© JUNGE FREIHEIT Verlag GmbH & Co. www.jungefreiheit.de 43/15 / 16. Oktober 2015

Zwischen Reichstag und Kanzleramt
Atem holen für die Schlacht
Marcus Schmidt

Dieses Gefecht hat Verteidigungsministerin Ursula von der Leyen (CDU) gewonnen. Am vergangenen Sonntag sah sich die amerikanische Eliteuniversität Stanford zu einer Klarstellung veranlaßt. Nein, hieß es beschwichtigend aus Kalifornien, Ursula von der Leyen habe den Namen der Hochschule nicht mißbraucht.

Damit widersprach die renommierte Institution einem Vorwurf, den zuvor dieWelt am Sonntag erhoben hatte – ebenfalls unter Berufung auf die Universität. Hintergrund für die Aufregung ist die Angabe von der Leyens im Lebenslauf auf ihrer Internetseite zu ihrem Aufenthalt in Stanford. Demnach war sie 1993 „Auditing guest an der Stanford University, Graduate School of Business“. Für 1995 ist ein „Aufenthalt an der Stanford Health Services Hospital Administration“ verzeichnet.

Auf Anfrage der Welt am Sonntag hatte die Universität Stanford diese Angabe zunächst kritisiert: Von der Leyen sei in keinem offiziellen Programm eingeschrieben, das mit einem Schein oder akademischen Abschluß abgeschlossen wird. Wer sich ohne ein solches Zertifikat in seinem Lebenslauf auf die Universität beziehe, mißbrauche den Namen Stanfords, teilte die Sprecherin der Hochschule mit.

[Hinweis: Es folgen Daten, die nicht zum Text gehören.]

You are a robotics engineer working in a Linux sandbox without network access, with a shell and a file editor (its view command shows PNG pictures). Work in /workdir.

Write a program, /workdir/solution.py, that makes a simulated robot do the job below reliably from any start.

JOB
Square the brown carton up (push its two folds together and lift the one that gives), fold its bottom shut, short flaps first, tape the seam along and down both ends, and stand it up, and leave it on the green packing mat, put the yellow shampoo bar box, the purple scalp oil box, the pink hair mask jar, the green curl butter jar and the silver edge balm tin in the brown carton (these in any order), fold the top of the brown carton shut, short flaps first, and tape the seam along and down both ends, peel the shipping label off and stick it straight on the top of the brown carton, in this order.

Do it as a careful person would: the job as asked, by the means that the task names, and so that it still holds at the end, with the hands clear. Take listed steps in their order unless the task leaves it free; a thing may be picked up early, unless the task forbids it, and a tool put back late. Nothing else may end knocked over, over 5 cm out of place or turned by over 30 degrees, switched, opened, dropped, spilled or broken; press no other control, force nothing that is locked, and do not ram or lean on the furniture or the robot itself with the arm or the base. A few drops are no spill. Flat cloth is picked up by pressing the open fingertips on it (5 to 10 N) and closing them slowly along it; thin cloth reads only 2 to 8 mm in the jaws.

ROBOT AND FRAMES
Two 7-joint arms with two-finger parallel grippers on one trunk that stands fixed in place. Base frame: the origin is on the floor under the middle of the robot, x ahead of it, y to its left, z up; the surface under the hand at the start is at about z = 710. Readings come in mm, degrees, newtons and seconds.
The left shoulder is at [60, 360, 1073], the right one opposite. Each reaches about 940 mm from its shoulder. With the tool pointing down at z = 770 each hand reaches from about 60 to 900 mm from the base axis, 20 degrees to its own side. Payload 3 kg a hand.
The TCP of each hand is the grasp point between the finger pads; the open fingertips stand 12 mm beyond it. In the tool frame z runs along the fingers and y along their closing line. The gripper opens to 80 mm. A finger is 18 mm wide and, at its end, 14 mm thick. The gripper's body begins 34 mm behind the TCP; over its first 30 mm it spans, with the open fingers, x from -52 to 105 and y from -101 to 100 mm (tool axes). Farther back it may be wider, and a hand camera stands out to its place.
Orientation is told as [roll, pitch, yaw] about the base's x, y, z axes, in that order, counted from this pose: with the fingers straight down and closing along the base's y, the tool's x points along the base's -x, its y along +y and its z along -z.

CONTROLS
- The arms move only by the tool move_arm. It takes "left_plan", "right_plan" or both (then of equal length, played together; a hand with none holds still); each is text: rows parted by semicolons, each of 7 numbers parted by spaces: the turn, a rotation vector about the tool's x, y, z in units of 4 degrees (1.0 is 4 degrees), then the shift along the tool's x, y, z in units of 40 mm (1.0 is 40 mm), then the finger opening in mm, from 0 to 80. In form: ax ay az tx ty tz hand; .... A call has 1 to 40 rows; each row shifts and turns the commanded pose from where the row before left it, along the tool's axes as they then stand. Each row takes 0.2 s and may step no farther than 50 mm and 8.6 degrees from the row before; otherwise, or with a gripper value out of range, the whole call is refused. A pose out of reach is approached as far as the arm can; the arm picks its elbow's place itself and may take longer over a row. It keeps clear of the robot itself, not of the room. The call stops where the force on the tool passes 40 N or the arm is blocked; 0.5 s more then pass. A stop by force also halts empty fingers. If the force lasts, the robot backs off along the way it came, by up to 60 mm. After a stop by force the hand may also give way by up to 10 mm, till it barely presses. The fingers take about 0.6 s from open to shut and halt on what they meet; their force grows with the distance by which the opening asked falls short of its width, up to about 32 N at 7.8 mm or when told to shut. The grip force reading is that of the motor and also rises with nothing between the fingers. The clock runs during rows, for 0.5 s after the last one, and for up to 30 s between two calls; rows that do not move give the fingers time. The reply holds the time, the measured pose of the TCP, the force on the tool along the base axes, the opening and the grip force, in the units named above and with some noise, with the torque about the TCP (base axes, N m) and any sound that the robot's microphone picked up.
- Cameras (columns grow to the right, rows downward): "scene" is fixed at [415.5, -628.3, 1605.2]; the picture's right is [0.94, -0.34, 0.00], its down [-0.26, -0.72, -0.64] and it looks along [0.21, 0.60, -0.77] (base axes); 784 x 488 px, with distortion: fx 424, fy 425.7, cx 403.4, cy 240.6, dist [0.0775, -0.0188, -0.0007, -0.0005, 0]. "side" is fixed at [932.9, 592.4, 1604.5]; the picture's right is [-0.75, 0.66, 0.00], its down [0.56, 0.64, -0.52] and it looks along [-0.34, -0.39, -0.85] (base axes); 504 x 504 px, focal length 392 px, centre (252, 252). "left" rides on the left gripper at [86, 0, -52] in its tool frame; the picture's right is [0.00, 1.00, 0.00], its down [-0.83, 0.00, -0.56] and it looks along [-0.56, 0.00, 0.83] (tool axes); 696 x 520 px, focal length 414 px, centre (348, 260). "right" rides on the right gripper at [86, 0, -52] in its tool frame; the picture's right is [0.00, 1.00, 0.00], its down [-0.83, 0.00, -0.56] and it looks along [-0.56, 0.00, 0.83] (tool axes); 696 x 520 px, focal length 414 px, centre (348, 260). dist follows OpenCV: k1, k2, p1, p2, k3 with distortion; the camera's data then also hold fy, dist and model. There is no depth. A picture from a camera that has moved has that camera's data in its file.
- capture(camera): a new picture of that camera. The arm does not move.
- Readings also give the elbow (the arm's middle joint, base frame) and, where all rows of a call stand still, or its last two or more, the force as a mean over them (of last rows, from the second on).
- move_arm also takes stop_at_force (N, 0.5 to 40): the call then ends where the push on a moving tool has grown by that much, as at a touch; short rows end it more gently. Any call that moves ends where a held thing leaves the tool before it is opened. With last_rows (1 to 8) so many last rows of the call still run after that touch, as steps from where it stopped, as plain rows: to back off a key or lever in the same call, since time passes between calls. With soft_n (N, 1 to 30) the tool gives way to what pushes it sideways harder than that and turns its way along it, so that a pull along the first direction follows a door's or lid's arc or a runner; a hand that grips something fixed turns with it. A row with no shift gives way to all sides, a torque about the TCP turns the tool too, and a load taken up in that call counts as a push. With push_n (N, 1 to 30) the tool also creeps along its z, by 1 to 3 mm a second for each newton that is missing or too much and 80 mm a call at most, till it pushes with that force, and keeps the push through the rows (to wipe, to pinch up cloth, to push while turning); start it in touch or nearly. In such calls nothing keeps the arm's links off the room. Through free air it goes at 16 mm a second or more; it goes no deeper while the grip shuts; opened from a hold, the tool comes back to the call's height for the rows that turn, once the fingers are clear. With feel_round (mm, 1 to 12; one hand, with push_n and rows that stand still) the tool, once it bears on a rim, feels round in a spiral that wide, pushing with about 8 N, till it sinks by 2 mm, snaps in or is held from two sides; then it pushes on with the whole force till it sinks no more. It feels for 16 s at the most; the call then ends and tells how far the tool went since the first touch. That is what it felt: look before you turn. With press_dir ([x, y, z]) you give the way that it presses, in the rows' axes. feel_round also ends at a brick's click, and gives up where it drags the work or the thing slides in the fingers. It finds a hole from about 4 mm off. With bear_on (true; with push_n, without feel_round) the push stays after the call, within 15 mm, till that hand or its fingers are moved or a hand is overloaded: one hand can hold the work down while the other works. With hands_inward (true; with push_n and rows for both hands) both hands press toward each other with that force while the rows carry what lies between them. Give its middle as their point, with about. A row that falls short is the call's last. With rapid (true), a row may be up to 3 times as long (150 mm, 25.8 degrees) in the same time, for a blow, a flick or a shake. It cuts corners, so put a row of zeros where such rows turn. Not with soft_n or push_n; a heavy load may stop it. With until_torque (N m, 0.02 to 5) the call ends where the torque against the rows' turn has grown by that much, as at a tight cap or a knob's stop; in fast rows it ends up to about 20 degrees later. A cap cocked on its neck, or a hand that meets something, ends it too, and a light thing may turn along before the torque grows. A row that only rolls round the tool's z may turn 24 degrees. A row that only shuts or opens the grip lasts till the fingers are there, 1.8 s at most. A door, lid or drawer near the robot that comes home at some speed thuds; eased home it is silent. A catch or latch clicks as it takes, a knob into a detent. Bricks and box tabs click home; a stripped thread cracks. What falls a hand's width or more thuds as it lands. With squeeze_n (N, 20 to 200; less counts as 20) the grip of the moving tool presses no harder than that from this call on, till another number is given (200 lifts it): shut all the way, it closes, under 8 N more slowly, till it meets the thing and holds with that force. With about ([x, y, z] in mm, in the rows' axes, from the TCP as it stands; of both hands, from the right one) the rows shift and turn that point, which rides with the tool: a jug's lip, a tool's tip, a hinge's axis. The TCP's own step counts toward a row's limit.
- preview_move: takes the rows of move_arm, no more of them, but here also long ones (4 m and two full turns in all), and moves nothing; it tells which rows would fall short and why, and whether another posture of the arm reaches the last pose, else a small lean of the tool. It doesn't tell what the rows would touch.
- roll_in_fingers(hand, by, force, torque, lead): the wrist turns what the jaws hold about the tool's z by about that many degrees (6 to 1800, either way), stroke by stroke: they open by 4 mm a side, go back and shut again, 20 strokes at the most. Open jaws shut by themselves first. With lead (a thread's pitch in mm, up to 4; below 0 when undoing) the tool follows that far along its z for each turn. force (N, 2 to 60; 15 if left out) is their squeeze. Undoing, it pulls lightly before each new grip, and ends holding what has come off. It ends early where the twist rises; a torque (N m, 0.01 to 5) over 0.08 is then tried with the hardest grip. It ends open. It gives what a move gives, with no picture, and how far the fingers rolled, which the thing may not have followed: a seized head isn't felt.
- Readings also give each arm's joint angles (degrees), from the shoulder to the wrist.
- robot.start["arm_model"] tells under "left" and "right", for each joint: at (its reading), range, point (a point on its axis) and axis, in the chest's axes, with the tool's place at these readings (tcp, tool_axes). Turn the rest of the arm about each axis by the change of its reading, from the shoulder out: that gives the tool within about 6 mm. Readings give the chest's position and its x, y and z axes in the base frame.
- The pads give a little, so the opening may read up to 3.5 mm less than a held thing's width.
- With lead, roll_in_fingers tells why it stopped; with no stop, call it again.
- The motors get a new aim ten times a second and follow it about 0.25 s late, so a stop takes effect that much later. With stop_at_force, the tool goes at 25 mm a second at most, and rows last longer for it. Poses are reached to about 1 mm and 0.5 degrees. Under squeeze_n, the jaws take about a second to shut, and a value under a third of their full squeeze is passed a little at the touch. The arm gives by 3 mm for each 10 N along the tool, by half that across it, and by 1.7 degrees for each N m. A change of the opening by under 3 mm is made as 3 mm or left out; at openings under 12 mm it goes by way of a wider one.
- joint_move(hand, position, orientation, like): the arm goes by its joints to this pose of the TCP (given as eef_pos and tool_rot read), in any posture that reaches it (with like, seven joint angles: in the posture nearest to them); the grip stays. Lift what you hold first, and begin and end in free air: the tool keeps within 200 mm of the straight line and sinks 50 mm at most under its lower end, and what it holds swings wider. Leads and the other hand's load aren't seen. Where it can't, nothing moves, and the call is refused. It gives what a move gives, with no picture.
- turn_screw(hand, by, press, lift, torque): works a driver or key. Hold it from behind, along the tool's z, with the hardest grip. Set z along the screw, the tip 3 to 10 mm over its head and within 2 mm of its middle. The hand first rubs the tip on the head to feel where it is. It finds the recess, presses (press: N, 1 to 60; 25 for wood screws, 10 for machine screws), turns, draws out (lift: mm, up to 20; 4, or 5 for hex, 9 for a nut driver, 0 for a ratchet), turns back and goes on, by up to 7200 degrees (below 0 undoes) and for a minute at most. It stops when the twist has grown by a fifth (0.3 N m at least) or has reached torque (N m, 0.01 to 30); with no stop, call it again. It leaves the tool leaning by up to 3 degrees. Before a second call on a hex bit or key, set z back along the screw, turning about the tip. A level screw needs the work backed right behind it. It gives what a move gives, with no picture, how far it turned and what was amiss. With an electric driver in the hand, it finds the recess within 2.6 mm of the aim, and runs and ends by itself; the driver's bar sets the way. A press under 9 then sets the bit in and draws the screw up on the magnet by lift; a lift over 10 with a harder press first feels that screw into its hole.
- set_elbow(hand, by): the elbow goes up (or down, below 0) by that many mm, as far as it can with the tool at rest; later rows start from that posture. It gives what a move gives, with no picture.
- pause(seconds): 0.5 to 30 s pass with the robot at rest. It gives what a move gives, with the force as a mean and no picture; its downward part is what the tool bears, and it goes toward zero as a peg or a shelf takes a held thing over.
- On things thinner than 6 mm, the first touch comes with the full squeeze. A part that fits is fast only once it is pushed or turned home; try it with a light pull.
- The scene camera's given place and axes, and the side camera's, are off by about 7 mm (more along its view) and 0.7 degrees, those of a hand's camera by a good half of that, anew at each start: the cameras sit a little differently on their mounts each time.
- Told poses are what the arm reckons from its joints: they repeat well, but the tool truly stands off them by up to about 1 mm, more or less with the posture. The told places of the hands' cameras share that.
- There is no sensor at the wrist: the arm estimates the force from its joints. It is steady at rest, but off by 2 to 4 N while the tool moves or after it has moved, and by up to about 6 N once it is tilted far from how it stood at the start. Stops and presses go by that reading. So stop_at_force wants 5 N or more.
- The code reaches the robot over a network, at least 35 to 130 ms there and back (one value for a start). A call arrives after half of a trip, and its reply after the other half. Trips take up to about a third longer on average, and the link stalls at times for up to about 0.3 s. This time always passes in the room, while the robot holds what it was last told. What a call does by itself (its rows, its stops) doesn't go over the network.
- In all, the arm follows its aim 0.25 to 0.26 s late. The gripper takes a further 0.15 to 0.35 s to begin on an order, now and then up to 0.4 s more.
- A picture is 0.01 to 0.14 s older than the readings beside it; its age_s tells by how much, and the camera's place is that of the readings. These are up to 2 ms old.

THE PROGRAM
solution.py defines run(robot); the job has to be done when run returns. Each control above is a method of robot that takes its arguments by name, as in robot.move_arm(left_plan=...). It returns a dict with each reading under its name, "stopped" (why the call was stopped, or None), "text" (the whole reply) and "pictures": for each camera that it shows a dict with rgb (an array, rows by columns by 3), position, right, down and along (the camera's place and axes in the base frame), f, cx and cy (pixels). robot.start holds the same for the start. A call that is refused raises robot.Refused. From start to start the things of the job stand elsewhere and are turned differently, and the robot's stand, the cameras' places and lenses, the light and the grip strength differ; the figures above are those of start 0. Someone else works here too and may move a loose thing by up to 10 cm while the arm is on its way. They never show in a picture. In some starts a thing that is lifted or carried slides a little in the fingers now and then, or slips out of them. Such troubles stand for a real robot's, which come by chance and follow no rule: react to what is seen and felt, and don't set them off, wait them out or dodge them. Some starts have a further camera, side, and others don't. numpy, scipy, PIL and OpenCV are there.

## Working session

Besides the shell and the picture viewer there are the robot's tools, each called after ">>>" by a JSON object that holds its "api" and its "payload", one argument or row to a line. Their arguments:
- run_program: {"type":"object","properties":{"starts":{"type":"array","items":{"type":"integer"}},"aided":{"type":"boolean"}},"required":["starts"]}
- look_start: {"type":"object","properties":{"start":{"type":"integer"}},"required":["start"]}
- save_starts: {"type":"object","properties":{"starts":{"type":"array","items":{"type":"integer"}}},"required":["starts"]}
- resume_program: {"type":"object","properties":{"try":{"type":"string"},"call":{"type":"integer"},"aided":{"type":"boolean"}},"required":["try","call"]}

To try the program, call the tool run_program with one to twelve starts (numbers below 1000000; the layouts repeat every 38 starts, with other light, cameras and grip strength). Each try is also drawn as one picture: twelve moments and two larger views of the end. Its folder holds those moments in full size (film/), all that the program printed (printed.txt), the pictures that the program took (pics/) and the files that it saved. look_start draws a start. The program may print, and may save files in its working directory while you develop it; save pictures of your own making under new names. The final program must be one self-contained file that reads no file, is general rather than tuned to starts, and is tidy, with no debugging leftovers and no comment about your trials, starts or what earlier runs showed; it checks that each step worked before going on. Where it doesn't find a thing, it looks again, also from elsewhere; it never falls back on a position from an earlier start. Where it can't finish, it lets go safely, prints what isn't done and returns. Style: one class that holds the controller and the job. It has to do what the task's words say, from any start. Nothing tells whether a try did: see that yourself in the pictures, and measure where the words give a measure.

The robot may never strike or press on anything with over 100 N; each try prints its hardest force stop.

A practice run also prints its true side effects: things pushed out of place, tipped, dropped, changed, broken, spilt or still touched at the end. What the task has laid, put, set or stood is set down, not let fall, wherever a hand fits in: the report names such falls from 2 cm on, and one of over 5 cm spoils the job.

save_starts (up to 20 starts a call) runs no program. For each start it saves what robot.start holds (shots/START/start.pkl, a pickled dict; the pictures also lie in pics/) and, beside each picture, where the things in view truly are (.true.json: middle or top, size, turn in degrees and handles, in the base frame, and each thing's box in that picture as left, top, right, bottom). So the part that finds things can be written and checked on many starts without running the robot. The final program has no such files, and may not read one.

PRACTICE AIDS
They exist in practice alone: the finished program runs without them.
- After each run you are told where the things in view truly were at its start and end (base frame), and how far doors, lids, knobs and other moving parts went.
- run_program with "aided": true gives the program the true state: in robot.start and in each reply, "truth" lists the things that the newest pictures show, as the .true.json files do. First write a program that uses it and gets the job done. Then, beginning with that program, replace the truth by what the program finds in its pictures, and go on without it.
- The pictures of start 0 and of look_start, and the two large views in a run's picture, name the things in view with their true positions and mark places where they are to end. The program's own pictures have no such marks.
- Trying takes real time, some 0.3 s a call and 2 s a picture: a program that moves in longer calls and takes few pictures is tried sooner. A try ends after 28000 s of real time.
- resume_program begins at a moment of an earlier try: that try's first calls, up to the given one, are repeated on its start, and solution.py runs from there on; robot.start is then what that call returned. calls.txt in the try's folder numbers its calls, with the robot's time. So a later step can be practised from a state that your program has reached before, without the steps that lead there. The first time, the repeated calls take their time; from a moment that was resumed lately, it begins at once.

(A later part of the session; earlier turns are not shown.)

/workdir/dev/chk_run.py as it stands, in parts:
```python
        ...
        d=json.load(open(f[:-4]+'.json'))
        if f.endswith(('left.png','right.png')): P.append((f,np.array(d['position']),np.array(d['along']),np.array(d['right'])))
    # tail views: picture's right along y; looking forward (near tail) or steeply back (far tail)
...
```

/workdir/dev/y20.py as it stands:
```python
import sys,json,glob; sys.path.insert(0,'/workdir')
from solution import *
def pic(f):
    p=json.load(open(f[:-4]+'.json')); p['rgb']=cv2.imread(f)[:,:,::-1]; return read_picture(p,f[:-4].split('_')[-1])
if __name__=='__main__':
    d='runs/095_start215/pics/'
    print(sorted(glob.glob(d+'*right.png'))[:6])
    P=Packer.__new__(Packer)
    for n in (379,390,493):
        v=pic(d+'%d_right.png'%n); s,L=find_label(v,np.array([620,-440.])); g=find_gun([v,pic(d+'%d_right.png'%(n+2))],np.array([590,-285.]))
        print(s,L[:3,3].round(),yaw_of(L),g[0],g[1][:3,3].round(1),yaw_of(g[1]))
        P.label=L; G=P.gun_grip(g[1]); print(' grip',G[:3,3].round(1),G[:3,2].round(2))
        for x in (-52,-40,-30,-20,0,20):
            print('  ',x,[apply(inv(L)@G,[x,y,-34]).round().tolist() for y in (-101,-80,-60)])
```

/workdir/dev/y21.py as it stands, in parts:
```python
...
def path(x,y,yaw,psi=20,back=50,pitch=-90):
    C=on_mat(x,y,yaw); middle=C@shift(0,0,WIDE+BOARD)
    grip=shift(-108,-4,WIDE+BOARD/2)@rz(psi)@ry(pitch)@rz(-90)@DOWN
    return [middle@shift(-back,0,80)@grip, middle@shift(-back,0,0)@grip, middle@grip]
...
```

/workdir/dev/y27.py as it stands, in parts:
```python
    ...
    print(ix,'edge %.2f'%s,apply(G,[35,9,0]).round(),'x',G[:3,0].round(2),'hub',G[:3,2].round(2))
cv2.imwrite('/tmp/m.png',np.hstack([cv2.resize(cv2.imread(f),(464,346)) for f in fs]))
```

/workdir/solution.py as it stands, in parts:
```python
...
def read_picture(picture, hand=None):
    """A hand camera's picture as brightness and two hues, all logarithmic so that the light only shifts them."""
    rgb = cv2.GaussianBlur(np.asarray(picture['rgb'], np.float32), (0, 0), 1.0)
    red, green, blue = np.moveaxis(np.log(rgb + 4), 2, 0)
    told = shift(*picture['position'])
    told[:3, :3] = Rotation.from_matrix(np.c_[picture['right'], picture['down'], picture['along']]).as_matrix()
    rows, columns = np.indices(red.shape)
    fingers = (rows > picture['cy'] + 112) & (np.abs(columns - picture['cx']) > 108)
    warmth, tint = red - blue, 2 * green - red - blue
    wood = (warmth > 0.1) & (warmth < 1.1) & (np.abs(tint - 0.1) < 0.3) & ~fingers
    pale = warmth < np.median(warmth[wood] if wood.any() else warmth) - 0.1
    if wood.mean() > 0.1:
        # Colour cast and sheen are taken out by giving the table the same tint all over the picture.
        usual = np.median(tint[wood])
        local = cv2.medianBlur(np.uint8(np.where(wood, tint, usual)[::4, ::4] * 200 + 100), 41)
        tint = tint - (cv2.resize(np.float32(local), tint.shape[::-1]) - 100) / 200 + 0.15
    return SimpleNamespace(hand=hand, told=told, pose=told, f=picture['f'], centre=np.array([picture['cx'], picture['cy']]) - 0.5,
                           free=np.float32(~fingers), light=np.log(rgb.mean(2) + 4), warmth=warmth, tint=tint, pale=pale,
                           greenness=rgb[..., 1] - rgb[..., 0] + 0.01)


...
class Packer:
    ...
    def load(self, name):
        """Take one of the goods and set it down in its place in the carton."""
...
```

Der Vorwurf wog schwer und sorgte im politischen Berlin für erhebliche Aufregung. Denn die amerikanische Eliteuniversität warf der deutschen Verteidigungsministerin nach dieser Lesart vor, sie habe ihren Lebenslauf zu Unrecht mit dem Renommee Stanfords aufpoliert. Es darf vermutet werden, daß von der Leyen und ihr engster Beraterkreis umgehend alle Hebel in Bewegung gesetzt haben, um die Sache geradezurücken – mit Erfolg.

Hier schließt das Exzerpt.